Toyota developed this approach and internally it is known as Material and Information Flow Diagramming or Mapping. It is a simple way to visualize how we do what we do; how we create value. Value stream mapping looks at 3 dimensions, people, products/objects, and information. As mentioned in the overview in this document the flow of information is critical in reducing costs, improving quality, and reduction in lead times. In short, the flow of value.

A VSM workshop simply brings together people who are deeply knowledgeable about the products and the process of how the products (value) are created. The outcome of any session, or series of sessions, is to identify constraints in the system and target actions to eliminate or mitigate them. A constraint is not simply a bottleneck but “anything that prevents the system from achieving a better performance measure towards its goal”. A further outcome is to design a better value stream.

Visualizing the Flow of Value

Flow of value is not achieved through local optimizations, which is often the target of lean kaizen blitzes or 6Sigma kaizen events, considered an anathema to flow. You must view a system as a whole, and this means beyond those who do the actual technical work or construction tasks.

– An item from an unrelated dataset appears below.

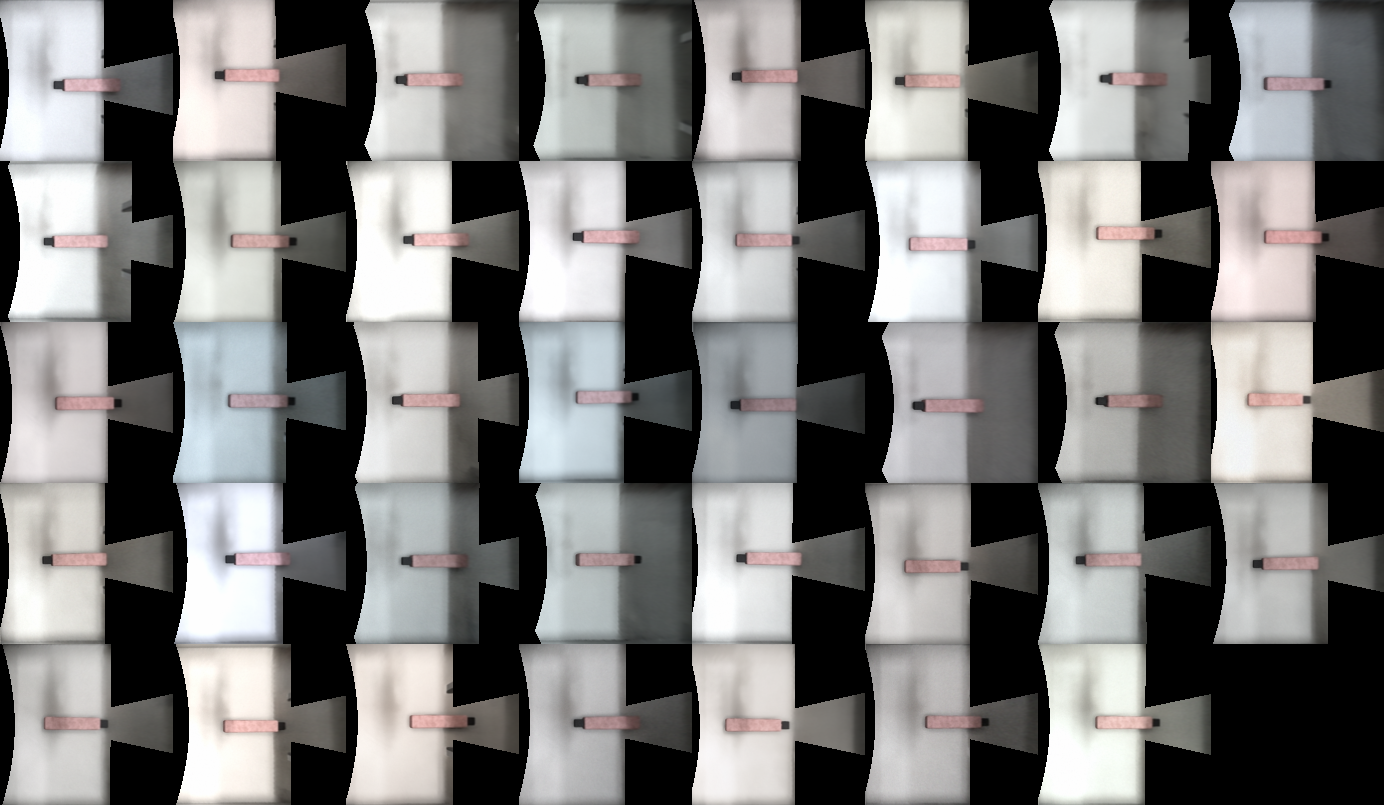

An organizational system involves many discrete and dependent elements, such as HR, Procurement, Vendor Management, Legal, Compliance etc., and many external service providers. These are all part of the value stream. How they interact and collaborate is crucial to optimizing flow. Understanding precisely how they do this, is where you start.

VSM is a fundamental Lean technique and is just the beginning. It provides no solutions, simply revealing system constraints that require attention. It is an essential technique in learning to see. You can’t fix what you can’t see.